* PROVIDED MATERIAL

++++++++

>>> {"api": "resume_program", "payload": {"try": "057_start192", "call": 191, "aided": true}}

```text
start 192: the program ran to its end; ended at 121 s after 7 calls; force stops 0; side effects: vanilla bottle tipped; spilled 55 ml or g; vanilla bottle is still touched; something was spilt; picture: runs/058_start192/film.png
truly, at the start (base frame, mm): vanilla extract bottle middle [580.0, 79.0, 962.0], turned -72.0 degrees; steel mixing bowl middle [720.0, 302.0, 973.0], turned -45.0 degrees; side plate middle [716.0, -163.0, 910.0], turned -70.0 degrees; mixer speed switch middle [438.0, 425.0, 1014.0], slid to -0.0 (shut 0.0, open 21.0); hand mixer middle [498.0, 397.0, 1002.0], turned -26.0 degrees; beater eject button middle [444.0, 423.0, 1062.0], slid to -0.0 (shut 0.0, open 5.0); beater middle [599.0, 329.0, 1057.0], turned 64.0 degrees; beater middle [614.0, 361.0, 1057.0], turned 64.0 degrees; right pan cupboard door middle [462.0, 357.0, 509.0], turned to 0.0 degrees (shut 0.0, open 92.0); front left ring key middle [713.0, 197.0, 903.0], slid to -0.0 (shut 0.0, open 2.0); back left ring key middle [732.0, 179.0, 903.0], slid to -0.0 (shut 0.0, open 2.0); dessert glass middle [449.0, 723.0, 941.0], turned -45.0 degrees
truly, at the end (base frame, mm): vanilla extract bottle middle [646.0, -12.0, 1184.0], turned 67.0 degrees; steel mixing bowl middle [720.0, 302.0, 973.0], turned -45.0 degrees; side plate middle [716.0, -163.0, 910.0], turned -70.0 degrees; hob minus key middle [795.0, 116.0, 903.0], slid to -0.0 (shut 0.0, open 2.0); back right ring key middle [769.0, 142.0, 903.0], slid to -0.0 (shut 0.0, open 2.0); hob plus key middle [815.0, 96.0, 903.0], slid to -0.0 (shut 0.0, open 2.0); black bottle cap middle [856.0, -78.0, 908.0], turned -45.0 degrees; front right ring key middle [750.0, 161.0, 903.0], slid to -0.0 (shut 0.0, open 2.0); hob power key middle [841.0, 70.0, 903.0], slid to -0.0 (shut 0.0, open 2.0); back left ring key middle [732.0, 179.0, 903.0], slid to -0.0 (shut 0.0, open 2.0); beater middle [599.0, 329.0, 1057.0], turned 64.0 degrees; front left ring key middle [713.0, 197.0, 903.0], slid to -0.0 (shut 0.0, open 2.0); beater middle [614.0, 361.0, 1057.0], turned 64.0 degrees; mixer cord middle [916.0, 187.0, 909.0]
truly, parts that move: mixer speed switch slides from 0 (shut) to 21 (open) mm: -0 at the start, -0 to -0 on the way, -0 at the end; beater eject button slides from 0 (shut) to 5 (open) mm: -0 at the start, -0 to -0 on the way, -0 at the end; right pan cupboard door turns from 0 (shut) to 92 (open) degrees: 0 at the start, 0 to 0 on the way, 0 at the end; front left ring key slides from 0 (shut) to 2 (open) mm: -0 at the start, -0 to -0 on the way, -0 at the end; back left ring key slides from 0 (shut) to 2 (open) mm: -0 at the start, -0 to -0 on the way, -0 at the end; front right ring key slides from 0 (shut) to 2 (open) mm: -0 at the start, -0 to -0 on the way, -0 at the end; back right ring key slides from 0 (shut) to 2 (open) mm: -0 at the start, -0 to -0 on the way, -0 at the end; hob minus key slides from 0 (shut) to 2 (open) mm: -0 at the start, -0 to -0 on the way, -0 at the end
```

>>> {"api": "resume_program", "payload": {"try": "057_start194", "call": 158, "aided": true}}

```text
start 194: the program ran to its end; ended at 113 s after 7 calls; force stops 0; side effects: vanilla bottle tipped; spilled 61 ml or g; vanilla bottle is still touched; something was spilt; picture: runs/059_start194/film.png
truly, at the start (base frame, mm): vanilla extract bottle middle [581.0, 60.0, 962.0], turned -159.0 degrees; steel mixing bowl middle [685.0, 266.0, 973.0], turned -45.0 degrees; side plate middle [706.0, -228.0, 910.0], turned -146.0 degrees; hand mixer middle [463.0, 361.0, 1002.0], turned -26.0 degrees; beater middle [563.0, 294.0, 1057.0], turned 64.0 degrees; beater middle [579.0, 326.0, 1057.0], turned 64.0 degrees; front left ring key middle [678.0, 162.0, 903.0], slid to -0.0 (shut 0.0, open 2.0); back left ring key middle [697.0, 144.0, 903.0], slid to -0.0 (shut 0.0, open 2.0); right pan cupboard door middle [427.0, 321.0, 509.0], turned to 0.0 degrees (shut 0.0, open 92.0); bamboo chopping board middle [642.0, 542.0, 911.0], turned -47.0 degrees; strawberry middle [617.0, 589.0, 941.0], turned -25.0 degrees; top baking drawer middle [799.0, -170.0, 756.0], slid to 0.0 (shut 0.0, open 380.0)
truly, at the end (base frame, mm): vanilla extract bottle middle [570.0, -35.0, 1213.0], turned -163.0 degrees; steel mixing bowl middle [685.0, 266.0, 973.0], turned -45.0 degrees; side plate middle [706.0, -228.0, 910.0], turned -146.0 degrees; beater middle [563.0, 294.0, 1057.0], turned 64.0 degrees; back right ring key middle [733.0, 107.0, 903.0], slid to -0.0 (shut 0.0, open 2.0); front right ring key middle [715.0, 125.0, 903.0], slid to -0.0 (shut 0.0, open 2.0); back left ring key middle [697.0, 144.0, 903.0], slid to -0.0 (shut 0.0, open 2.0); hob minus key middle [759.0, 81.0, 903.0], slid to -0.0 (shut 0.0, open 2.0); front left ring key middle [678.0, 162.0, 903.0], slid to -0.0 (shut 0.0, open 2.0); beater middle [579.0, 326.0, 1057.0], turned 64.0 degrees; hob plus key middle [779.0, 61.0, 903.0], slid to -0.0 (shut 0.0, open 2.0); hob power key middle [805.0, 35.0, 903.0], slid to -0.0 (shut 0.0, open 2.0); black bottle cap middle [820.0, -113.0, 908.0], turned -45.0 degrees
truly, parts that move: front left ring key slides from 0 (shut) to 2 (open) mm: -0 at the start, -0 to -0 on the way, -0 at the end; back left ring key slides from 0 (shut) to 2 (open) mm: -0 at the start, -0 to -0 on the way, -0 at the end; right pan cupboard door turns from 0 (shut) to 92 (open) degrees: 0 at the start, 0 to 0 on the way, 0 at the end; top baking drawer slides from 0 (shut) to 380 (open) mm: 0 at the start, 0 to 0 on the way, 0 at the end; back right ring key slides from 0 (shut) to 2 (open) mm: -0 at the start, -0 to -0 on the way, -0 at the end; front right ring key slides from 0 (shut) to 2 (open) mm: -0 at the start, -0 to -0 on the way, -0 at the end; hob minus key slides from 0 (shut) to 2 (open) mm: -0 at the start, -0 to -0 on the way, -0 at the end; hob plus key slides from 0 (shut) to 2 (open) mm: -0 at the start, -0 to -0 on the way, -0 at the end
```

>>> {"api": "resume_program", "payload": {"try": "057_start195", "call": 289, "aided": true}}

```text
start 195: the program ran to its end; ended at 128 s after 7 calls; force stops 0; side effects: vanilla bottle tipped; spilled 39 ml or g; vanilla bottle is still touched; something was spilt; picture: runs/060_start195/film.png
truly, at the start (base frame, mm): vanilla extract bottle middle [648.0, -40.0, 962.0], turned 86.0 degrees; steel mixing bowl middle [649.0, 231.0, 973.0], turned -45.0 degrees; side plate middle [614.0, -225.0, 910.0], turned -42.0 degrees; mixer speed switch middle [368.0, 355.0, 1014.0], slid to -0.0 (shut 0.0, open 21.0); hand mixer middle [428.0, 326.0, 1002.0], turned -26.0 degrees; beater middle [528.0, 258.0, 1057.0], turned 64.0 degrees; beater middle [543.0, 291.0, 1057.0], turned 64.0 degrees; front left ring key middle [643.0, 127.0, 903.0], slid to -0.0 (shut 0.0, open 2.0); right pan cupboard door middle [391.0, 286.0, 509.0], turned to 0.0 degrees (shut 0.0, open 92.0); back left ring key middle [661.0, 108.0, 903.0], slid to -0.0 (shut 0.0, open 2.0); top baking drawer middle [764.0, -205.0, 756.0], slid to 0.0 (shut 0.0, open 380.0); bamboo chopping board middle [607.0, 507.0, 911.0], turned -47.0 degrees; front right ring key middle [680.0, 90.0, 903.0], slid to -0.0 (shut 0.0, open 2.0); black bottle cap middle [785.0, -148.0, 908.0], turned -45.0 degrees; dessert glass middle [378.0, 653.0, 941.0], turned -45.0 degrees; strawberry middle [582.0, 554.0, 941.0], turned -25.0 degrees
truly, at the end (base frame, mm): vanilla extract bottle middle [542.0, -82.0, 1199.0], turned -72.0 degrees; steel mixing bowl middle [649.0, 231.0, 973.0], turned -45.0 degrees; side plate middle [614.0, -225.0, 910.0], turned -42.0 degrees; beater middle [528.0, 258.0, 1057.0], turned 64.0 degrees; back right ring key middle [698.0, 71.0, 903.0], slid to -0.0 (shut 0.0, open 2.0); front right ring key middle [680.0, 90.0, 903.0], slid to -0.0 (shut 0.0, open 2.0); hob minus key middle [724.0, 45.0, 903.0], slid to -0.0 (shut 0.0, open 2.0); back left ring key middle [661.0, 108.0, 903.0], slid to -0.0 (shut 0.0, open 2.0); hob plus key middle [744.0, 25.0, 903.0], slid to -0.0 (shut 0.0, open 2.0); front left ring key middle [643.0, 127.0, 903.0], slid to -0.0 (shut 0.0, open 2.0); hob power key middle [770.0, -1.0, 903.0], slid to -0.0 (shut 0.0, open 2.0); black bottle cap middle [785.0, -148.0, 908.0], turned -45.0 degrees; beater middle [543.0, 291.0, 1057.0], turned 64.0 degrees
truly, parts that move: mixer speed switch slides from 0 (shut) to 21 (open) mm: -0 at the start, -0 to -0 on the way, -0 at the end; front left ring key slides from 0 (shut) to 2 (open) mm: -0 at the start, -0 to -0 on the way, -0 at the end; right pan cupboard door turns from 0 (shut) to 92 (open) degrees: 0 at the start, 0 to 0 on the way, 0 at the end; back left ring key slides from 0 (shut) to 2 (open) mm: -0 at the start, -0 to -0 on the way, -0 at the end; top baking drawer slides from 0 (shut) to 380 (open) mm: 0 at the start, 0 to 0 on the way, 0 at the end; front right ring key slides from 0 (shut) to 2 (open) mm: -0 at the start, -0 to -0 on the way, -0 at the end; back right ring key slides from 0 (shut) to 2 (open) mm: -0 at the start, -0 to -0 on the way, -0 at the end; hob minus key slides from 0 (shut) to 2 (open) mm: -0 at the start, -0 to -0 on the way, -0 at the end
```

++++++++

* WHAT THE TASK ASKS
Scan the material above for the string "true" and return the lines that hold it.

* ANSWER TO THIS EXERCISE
>>> {"api": "resume_program", "payload": {"try": "057_start192", "call": 191, "aided": true}}
>>> {"api": "resume_program", "payload": {"try": "057_start194", "call": 158, "aided": true}}
>>> {"api": "resume_program", "payload": {"try": "057_start195", "call": 289, "aided": true}}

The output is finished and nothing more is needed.